[UNITED STATES] A significant share of Americans continue to view real estate and gold as the most reliable long-term investments—an outlook that some financial advisors argue misses the mark.
Roughly 37% of U.S. adults named real estate as the top long-term investment in a recent Gallup survey, a figure nearly unchanged from last year’s 36%. Gold ranked second, with 23% selecting it as their preferred option, up five percentage points from 2024.
Analysts suggest that gold’s rising appeal is likely fueled by ongoing economic volatility, including persistent inflation and geopolitical tensions—factors that traditionally boost demand for "safe haven" assets. Meanwhile, real estate continues to attract attention for its perceived stability, even as high mortgage rates and affordability concerns challenge the housing market.
In contrast, only 16% of those surveyed identified stocks or mutual funds as the best long-term investment—down six percentage points from the previous year, according to Gallup, which surveyed 1,006 adults in early April.
Financial advisors caution that such preferences are often driven more by perception than financial fundamentals. “People get swept up in the hype,” said Lee Baker, a certified financial planner and president of Claris Financial Advisors in Atlanta. “That’s not always the smartest move.”
Carolyn McClanahan, founder of Life Planning Partners in Jacksonville, Florida, echoed the concern. “People are always chasing what’s hot, and that’s the stupidest thing you could do,” she said.
Why Real Estate and Gold Appeal to Investors
The appeal of real estate and gold may stem from their tangible nature, Baker noted. “A house is something you can touch and feel,” he said. “Stocks can seem abstract.”
Although gold gained popularity this year, its current favorability still falls short of the 34% peak seen in 2011, when investors turned to gold amid high unemployment and a fragile housing market, Gallup reported.
Gold often benefits when the U.S. dollar weakens or inflation expectations rise. However, its lack of yield—unlike interest-bearing bonds or dividend-paying stocks—can be a drawback for long-term investors. Still, gold prices have surged recently, climbing past $3,500 per ounce in late April, compared to around $2,200–$2,300 just a year earlier.
Real estate has also seen heightened interest in recent years amid surging demand and price growth. According to Bankrate, the median price for an existing U.S. home in March was $403,700—down from a record $426,900 last June.

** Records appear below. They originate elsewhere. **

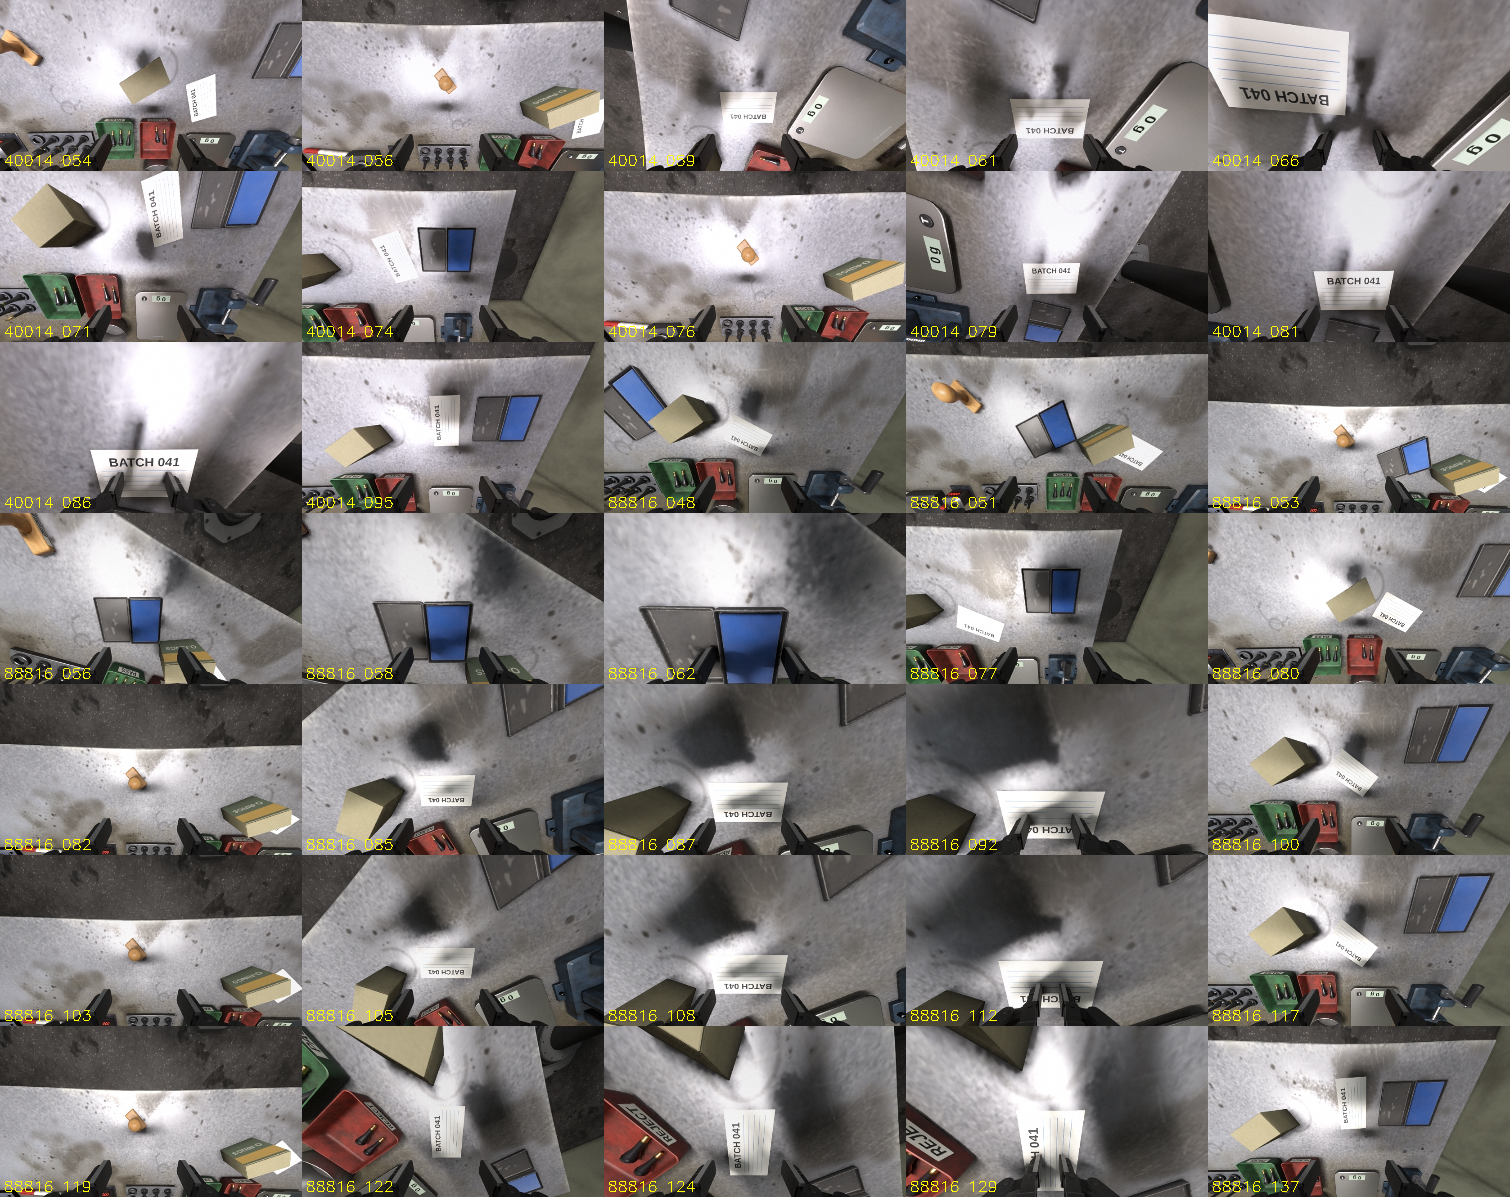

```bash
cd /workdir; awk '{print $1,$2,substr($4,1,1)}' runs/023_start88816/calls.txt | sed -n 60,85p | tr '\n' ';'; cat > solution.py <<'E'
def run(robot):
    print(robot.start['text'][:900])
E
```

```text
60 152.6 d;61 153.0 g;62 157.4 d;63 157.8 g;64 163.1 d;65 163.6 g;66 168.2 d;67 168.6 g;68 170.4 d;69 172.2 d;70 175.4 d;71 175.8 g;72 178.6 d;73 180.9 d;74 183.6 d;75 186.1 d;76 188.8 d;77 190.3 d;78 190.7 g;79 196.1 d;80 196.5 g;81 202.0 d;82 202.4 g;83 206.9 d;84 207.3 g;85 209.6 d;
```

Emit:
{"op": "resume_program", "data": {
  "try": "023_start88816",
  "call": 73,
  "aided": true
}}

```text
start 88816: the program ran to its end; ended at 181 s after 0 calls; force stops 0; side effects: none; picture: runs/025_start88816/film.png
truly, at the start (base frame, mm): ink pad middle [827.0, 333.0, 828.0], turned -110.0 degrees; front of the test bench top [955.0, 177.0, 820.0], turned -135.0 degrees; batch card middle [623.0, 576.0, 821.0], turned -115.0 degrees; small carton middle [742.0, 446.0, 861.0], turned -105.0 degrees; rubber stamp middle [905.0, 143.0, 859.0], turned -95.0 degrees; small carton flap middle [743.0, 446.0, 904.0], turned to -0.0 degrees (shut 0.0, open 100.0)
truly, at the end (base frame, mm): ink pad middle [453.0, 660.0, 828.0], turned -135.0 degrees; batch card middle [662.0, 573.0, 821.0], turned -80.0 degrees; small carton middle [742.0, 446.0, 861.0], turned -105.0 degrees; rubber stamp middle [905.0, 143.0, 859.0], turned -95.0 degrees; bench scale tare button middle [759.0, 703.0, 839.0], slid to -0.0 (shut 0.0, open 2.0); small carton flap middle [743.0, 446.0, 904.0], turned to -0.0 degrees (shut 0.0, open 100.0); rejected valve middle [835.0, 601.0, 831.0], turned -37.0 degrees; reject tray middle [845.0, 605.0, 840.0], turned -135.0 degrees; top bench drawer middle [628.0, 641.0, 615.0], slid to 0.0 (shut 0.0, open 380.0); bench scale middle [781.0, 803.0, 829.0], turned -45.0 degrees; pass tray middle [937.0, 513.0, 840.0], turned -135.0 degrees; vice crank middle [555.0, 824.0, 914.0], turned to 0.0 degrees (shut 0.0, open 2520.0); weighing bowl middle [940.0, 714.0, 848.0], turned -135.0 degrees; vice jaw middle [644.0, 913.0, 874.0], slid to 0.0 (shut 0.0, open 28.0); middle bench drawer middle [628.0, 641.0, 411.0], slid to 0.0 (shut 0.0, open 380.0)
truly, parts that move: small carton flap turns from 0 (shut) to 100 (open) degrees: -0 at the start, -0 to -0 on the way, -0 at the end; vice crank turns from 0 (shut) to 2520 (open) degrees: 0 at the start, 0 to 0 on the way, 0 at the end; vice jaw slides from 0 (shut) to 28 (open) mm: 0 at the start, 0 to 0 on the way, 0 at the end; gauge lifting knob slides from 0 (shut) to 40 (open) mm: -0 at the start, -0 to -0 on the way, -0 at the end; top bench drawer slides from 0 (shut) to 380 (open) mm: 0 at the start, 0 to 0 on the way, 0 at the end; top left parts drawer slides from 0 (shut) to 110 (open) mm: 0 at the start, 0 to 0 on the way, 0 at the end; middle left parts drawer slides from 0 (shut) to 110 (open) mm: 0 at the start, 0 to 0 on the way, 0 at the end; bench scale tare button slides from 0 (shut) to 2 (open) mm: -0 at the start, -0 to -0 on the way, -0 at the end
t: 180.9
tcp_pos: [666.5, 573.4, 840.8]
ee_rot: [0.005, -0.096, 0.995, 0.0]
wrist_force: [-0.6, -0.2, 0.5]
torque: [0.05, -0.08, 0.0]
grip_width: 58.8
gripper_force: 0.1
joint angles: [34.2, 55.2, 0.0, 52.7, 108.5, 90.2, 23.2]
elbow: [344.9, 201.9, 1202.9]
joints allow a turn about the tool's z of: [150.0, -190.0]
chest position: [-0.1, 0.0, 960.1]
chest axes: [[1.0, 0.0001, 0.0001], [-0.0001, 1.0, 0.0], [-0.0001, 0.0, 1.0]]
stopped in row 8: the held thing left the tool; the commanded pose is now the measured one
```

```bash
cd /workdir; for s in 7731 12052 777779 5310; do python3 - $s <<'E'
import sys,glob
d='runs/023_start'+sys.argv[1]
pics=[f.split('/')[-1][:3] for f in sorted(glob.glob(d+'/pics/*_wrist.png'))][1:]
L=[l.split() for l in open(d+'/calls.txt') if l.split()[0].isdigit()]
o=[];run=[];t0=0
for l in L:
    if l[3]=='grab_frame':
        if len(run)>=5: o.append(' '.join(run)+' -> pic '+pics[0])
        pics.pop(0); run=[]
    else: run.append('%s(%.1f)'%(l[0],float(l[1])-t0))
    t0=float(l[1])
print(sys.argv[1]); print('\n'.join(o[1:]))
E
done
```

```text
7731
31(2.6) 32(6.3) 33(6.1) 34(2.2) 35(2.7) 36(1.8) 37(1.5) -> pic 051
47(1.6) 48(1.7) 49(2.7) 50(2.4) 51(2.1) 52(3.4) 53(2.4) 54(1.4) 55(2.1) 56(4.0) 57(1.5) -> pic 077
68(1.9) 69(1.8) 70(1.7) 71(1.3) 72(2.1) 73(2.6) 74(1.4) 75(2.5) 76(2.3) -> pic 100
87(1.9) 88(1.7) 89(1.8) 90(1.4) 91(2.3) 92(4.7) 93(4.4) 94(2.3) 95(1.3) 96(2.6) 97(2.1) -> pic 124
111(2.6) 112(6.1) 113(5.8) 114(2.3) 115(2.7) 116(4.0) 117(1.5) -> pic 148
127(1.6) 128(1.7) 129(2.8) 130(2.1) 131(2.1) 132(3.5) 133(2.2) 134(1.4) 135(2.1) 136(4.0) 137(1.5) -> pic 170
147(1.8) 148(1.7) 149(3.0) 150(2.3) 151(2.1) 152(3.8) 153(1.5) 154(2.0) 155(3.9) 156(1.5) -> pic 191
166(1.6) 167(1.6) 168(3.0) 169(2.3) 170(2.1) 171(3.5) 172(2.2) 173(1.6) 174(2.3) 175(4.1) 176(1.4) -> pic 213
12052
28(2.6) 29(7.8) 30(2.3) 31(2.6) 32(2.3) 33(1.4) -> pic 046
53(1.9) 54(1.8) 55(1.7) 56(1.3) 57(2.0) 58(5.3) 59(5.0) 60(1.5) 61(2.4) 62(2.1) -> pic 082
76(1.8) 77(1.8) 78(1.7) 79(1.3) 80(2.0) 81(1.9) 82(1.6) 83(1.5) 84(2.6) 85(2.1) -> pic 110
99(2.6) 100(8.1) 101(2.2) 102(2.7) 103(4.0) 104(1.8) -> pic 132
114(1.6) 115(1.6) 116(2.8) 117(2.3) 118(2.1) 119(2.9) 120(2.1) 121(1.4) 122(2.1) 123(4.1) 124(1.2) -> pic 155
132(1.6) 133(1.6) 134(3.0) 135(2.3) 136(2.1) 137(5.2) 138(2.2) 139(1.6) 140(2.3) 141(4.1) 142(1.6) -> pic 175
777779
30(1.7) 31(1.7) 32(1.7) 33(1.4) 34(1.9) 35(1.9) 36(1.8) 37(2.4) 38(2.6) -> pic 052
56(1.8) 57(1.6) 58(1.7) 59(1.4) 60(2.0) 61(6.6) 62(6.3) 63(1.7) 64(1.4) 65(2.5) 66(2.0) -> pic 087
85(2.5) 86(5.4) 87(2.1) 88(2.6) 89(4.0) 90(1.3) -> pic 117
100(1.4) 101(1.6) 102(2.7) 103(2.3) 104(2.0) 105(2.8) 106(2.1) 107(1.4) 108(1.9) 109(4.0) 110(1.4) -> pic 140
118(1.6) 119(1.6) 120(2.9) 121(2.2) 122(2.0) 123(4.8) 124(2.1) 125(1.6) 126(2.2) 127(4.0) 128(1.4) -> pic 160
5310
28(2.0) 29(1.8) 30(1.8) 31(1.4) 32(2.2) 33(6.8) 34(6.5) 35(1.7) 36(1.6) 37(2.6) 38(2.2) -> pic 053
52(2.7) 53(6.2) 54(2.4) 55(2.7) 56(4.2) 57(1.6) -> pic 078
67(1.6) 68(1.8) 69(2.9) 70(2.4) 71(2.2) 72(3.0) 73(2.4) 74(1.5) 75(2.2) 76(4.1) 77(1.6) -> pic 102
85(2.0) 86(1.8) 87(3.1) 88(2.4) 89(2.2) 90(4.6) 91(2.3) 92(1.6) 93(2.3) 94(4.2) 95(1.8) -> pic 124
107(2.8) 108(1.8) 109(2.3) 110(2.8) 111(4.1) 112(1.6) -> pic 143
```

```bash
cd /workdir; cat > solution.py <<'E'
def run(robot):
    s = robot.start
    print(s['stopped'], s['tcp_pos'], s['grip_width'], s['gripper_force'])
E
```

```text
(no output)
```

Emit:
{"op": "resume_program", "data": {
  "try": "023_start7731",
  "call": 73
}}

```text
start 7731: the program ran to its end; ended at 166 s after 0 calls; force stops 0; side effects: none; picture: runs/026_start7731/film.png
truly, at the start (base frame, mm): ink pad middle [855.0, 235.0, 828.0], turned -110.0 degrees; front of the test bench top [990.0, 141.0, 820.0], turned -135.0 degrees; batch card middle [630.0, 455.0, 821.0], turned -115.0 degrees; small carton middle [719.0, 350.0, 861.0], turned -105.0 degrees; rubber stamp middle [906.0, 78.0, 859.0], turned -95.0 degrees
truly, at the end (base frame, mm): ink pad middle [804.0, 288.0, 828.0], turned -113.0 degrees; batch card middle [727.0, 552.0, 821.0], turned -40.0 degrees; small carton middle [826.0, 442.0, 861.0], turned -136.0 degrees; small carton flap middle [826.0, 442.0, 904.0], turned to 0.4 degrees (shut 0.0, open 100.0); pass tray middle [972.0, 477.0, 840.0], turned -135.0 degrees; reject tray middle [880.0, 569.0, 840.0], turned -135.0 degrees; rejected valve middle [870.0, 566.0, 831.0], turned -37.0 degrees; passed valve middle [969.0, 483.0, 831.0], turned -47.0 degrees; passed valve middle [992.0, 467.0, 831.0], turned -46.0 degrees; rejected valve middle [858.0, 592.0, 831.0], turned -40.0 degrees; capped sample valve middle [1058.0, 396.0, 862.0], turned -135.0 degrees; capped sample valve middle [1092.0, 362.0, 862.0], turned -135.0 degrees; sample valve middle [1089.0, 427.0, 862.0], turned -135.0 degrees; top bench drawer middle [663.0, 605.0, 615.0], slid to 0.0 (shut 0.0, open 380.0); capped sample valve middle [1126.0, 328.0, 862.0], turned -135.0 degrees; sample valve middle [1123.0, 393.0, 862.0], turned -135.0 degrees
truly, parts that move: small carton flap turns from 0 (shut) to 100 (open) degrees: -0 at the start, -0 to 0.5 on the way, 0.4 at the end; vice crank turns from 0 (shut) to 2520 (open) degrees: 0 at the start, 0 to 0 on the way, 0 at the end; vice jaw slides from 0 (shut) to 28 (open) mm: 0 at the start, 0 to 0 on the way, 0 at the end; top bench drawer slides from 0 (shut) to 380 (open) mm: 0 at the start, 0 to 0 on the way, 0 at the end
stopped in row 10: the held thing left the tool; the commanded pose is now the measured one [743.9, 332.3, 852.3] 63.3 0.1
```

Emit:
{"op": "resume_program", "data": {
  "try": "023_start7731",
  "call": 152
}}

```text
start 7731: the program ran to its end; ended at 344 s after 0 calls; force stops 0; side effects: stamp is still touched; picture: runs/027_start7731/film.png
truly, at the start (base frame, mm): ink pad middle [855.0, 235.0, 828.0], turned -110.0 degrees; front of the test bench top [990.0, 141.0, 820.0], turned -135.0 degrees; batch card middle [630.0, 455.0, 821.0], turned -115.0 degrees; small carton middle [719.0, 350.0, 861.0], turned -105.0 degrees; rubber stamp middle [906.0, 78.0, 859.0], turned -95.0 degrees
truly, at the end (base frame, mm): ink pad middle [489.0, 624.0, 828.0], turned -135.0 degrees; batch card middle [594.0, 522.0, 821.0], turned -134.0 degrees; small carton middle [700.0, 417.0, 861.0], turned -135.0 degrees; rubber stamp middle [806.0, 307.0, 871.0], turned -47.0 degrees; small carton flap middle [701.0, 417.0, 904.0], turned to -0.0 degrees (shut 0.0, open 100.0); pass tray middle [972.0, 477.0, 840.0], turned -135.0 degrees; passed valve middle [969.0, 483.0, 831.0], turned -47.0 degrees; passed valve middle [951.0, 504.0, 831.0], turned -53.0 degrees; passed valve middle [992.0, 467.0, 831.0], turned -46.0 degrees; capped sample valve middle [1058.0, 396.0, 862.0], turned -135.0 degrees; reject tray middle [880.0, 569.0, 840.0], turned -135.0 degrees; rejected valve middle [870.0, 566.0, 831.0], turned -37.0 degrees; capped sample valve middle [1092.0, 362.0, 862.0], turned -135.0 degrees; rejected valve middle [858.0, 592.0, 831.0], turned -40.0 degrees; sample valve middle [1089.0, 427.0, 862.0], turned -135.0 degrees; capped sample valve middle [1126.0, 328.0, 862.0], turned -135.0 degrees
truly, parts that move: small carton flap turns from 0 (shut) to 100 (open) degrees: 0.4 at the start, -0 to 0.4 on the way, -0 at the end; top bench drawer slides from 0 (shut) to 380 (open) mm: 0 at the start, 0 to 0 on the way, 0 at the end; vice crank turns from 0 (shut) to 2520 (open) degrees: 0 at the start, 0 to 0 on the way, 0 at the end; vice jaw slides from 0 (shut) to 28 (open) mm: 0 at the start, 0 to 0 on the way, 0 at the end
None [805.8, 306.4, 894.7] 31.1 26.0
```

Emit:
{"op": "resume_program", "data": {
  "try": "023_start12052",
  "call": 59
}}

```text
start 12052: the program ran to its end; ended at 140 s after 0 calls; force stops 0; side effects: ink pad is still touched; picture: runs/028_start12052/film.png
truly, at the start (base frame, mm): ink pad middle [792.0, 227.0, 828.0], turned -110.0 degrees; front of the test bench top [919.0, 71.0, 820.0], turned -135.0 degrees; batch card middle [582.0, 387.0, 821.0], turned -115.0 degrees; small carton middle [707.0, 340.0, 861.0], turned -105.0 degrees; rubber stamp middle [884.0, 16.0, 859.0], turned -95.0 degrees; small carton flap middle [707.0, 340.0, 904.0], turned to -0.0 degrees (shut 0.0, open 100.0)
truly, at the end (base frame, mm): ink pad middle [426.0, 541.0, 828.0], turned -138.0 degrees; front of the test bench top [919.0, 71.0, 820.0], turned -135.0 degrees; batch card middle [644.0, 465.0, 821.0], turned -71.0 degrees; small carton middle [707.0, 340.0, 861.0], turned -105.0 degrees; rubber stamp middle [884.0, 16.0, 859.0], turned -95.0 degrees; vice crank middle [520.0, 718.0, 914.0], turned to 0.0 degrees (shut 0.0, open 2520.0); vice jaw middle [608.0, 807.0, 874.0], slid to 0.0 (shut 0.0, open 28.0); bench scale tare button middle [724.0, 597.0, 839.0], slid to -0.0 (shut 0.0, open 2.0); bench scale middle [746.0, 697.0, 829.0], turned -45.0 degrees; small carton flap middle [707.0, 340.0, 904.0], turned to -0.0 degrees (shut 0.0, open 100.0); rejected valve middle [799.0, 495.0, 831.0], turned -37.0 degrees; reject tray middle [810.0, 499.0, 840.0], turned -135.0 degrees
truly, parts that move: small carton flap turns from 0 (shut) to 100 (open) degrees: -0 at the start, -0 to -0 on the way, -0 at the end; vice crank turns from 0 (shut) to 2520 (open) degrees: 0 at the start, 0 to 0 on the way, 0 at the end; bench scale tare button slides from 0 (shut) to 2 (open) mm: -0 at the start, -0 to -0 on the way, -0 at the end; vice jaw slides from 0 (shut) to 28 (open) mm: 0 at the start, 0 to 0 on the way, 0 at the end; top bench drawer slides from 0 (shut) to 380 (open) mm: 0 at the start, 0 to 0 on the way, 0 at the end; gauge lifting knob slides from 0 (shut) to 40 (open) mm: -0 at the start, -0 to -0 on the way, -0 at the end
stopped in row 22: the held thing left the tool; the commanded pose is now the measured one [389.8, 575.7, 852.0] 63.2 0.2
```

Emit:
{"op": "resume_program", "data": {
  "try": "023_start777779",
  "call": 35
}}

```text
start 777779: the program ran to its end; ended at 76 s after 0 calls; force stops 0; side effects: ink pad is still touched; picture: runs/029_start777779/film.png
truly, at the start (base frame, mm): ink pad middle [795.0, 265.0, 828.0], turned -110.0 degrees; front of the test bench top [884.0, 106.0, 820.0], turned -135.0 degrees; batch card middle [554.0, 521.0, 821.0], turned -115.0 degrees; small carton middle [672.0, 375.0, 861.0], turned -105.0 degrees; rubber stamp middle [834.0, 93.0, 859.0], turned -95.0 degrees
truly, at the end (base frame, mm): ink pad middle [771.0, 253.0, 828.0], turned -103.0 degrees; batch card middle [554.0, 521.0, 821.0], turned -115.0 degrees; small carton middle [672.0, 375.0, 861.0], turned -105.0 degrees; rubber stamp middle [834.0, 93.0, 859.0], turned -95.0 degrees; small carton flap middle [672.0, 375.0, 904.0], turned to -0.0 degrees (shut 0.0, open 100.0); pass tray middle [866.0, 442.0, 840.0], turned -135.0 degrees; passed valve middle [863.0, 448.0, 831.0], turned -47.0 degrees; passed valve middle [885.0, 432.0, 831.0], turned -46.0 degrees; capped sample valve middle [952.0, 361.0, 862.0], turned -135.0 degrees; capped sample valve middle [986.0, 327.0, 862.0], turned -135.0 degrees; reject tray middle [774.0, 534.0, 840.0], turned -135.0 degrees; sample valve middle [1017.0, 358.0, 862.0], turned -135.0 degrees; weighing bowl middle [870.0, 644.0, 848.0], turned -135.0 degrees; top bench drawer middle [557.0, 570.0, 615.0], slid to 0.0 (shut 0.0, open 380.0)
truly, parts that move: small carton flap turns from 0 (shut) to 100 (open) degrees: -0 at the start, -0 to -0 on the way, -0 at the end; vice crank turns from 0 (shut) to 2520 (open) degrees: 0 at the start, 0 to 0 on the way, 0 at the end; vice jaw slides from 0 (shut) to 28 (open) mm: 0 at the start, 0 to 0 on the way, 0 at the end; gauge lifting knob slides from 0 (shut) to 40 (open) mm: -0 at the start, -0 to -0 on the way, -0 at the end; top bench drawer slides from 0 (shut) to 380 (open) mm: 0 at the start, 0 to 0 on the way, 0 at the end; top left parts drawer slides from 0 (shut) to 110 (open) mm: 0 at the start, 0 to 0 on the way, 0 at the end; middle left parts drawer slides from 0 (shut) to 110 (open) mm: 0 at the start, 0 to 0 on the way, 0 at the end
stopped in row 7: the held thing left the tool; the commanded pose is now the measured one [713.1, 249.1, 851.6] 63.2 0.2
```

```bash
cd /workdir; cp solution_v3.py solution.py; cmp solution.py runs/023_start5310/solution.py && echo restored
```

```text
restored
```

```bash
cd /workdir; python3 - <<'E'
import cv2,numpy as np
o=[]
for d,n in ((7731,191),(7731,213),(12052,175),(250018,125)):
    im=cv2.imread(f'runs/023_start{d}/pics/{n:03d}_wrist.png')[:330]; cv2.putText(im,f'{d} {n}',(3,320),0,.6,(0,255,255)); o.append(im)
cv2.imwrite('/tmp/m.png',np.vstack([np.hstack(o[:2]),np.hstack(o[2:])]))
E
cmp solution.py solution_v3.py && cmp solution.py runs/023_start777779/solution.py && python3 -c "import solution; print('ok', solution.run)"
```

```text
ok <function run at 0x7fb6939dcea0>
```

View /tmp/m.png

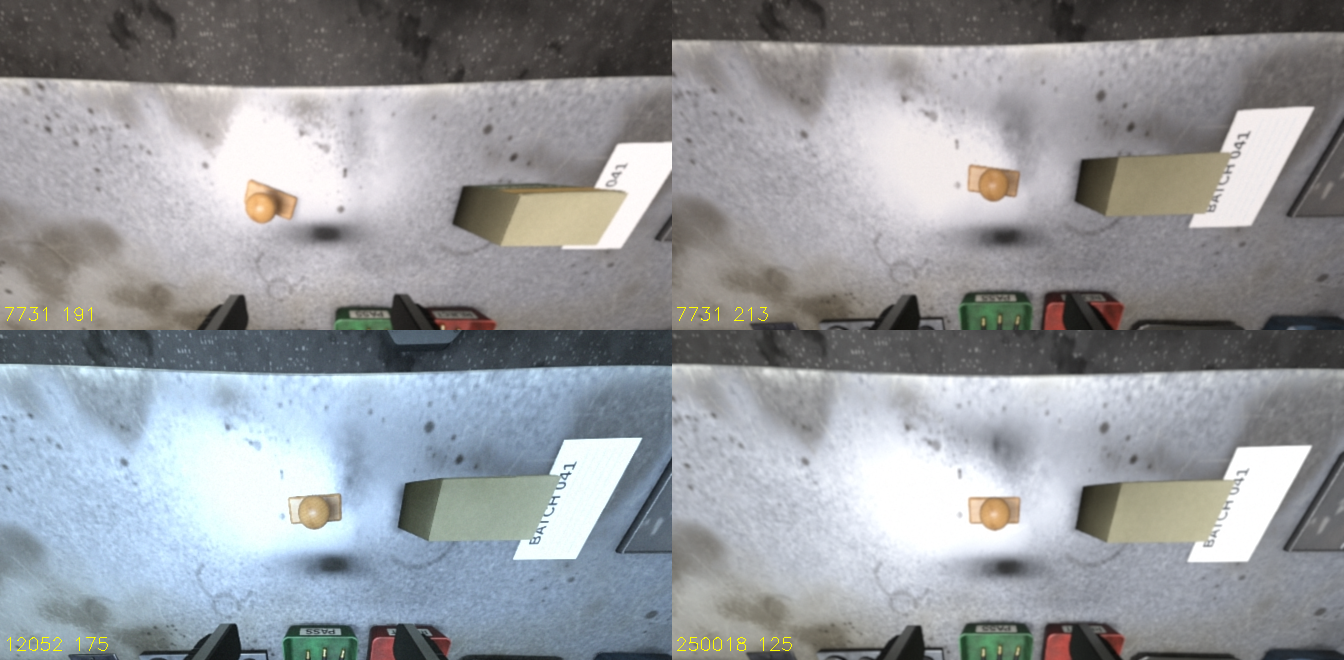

But investing in real estate comes with significant ongoing costs—property taxes, maintenance, and transaction fees—that can erode returns. Moreover, real estate markets are highly localized, and performance can vary widely by region.
How These Investments Stack Up Over Time
Despite their popularity, both real estate and gold have historically underperformed the stock market over the long term. Data from Morningstar Direct shows the S&P 500 delivered a 10.29% annualized return over the past 30 years, compared to 8.78% for real estate and 7.38% for gold.
Stocks also offer broader diversification. “When you invest in stocks, you’re not buying one thing—you’re buying a piece of thousands of companies,” McClanahan said.
She added that unlike gold and real estate, which can be difficult to liquidate quickly, stocks and ETFs offer ease of access. “It can take months to sell a property,” she noted. “Selling physical gold involves markups and appraisals. But stocks? You can sell them in seconds.”
Smart Ways to Gain Exposure to Gold and Real Estate
For investors still drawn to real estate or gold, advisors recommend taking a more diversified approach.
Rather than buying property directly, consider real estate investment trusts (REITs) or real estate-focused mutual funds and ETFs. REITs are publicly traded companies that own income-generating properties like apartment complexes or office buildings. Investors typically earn returns through dividends.
Real estate mutual funds and ETFs offer exposure to multiple REITs, spreading out risk while maintaining access to the sector’s potential gains. “You get diversification without locking yourself into a single property,” McClanahan said.
Similarly, instead of holding physical gold, investors can use gold ETFs to track the metal’s performance without the burden of storage or insurance. “With ETFs, you benefit from gold’s returns without actually owning the physical asset,” McClanahan explained.